La diète eut encore à s'occuper de la censure et de la sanction que lui demandait le gouvernement pour l'établissement d'un collége de censure. La commission se prononça contre l'établissement du collège et contre la censure même, mais seulement par la raison que cette affaire n'avait pas été traitée selon les formes constitutionnelles, c'est-àdire, d'accord avec la nation. La commission reconnaissait, toutefois, que, s'il convient de donner une liberté de mouvement à la presse, il convient, d'un autre côté, d'en prévenir les abus possibles. En conséquence, la commission proposait le règlement mixte qui suit: « Seront soumis à une

censure préventive les écrits de moins de vingt feuilles d'impression et tous journaux et écrits périodiques. Il est défendu d'imprimer des ouvrages contenant des attaques contre le roi et la constitution du pays, des ouvrages immoraux ou irreligieux. Les ouvrages religieux seront censurés par des personnes appartenant à la religion dont l'ouvrage traitera. »

La question religieuse, traitée ici incidemment dans son rapport avec la censure, avait été plusieurs fois, dans le courant de l'année, l'objet des sollicitudes du gouvernement et des discussions de la diète.

Lé 6 juillet, il fut donné lecture à la diète d'un rescrit impérial dans lequel S. M. l'empereur exprimait son opinion sur divers projets de lois concernant les affaires religieuses, et notamment sur les mariages mixtes. L'empereur était disposé à admettre le principe suivant lequel les enfants nés d'un mariage mixte devraient suivre la religion de leur père; mais S. M. désirait conserver aux époux la liberté de faire des conventions sur la question de savoir dans quelle religion les enfants seraient élevés. S. M. exprimait ensuite le vœu que le projet de loi relatif aux mariages mixtes fût modifié dans ce sens.

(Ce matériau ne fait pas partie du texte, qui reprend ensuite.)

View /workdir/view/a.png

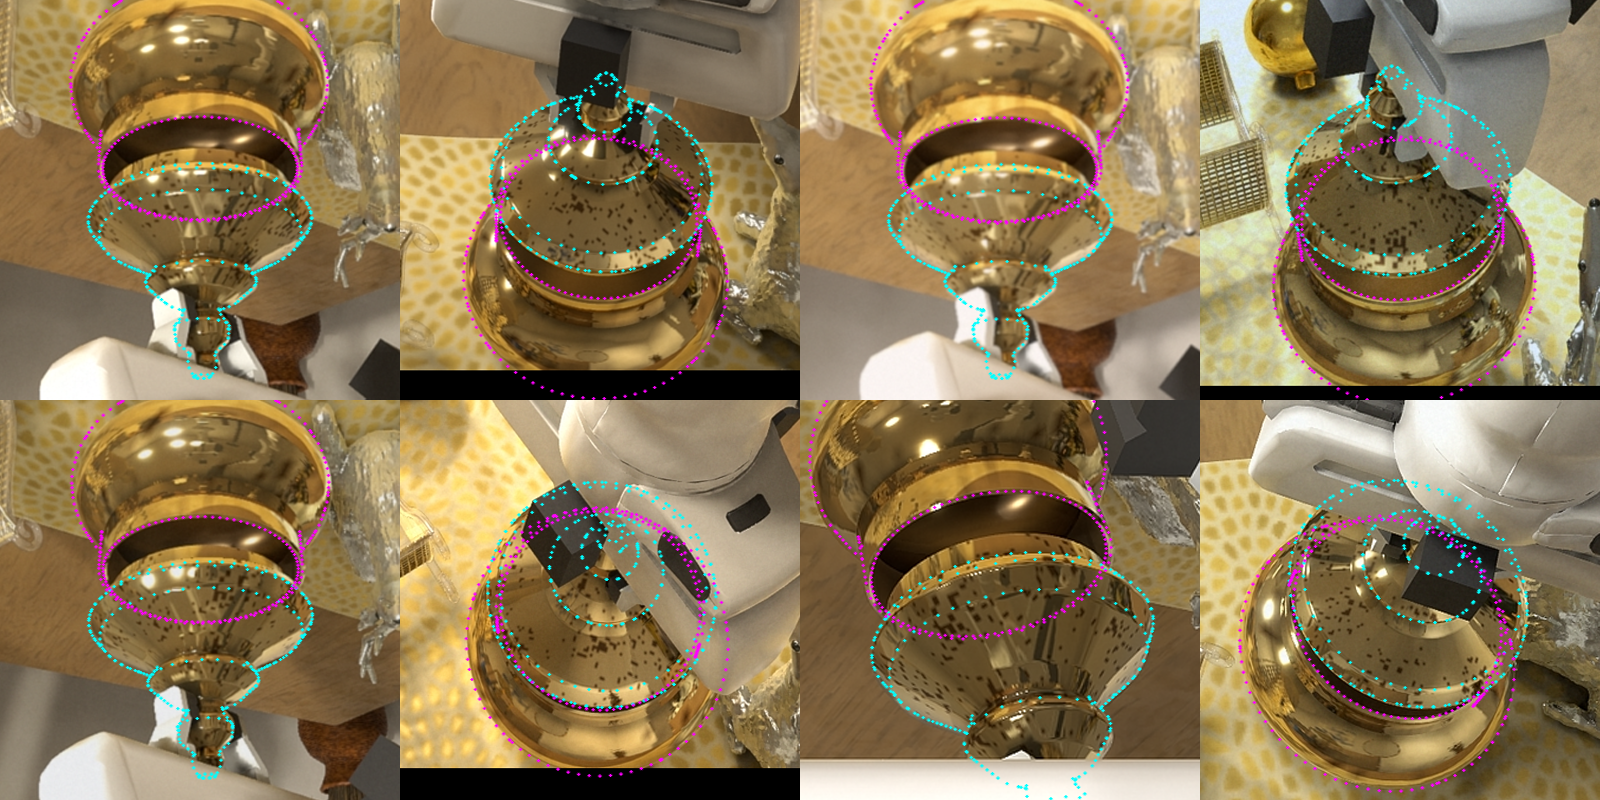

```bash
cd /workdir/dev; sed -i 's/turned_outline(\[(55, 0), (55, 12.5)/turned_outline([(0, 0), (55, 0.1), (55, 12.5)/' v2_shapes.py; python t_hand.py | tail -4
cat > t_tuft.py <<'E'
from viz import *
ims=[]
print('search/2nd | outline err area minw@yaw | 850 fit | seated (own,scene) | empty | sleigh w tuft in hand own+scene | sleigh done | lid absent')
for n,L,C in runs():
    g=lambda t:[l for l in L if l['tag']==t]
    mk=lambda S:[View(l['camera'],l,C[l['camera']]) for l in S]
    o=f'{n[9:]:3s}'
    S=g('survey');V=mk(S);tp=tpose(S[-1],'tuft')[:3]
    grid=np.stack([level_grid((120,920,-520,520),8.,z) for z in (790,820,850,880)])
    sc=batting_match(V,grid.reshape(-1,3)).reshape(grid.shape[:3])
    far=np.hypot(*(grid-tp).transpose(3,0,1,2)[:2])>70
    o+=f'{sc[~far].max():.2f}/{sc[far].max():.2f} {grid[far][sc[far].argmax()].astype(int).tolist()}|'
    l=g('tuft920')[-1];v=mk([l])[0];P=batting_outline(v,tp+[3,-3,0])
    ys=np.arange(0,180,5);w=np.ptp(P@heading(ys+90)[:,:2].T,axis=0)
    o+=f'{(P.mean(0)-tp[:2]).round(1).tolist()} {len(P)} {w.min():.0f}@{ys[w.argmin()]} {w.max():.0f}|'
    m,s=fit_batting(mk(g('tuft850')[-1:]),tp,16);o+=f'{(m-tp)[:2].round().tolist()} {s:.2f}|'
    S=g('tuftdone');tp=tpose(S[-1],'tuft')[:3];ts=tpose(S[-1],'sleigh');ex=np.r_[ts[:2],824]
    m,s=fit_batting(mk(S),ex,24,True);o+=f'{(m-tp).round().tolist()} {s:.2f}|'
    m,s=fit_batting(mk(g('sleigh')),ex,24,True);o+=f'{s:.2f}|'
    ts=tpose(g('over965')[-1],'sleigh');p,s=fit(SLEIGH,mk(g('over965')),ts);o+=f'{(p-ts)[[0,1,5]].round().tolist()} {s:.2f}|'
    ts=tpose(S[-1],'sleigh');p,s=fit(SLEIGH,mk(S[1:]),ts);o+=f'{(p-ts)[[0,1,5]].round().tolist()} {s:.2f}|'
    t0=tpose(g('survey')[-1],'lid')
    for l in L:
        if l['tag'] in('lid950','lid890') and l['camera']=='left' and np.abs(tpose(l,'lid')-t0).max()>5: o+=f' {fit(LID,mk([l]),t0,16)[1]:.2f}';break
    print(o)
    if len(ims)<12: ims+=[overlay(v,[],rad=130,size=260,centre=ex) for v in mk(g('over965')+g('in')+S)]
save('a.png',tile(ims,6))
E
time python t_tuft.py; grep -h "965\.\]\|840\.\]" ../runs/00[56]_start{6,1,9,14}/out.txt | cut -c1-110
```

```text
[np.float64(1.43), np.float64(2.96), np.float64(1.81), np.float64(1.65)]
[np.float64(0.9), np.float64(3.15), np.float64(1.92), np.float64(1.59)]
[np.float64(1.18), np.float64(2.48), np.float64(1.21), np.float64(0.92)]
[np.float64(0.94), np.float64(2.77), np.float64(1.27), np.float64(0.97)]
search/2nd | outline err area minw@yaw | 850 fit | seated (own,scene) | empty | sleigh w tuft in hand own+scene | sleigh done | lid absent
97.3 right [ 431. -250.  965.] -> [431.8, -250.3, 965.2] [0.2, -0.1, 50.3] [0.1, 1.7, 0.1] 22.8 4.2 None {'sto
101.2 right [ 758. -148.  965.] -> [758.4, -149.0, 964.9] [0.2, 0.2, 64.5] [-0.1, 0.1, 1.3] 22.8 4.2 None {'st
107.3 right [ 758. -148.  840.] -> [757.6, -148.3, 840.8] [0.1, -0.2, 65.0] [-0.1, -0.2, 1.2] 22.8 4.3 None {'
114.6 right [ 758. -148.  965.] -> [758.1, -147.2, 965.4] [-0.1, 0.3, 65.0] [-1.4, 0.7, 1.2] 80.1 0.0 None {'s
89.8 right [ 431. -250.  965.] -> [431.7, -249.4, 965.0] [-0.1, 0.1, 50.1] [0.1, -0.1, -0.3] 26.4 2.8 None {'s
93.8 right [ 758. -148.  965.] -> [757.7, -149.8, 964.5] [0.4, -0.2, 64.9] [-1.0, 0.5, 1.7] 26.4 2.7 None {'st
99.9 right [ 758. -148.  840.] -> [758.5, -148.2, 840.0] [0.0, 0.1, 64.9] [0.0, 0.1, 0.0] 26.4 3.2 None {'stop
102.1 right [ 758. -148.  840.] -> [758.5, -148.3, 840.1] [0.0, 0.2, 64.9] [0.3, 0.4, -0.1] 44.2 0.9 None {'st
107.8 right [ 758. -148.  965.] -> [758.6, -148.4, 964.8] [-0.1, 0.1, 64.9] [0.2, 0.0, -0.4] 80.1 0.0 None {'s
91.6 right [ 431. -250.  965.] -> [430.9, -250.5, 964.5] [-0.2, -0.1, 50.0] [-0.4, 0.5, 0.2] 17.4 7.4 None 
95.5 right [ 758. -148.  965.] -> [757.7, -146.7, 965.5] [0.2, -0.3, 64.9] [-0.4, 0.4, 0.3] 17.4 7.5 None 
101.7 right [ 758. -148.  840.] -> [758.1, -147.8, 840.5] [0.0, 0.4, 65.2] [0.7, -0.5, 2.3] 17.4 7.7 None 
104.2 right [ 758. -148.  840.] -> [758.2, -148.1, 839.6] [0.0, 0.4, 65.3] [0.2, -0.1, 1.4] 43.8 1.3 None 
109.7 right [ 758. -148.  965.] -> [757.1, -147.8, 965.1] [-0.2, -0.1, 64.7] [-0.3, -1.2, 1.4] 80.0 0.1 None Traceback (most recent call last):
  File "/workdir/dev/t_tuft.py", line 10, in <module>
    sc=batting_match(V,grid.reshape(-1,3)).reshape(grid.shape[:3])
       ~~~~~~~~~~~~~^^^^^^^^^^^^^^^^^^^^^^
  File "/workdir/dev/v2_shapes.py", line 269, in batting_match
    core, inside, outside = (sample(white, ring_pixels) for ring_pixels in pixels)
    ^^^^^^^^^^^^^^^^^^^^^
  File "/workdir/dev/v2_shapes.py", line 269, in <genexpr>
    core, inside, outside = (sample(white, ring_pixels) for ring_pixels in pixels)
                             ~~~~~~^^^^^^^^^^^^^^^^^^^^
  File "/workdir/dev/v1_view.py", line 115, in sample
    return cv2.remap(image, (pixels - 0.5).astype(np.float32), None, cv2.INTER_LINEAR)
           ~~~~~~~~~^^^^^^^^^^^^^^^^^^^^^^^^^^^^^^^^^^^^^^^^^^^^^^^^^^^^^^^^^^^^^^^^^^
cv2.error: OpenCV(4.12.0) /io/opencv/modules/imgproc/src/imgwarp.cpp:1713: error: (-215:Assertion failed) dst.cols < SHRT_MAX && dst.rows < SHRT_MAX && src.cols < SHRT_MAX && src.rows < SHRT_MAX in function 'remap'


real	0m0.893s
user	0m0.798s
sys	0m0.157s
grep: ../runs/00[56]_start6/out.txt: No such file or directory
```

Le 22 juillet parut un autre décret du gouvernement, qui demandait aux États de faire connaitre au pays l'établissement d'un collége de jésuites pour l'éducation des jeunes nobles, collége récemment fondé à Lemberg. Ce décret fut considéré comme illégal par les États, parce que, dans le premier titre, troisième chapitre, de la première partie de la loi fondamentale, il est expressément interdit de parler de l'ordre des jésuites. Par conséquent, les États ne donnèrent aucune suite à l'ordre émané du Roi.

Enfin, les deux comitats de Tolna et de Hont votèrent une adresse à l'Empereur, pour appeler l'attention de S. M. sur la persécution à laquelle les catholiques de la Pologne sont en butte de la part du gouvernement russe.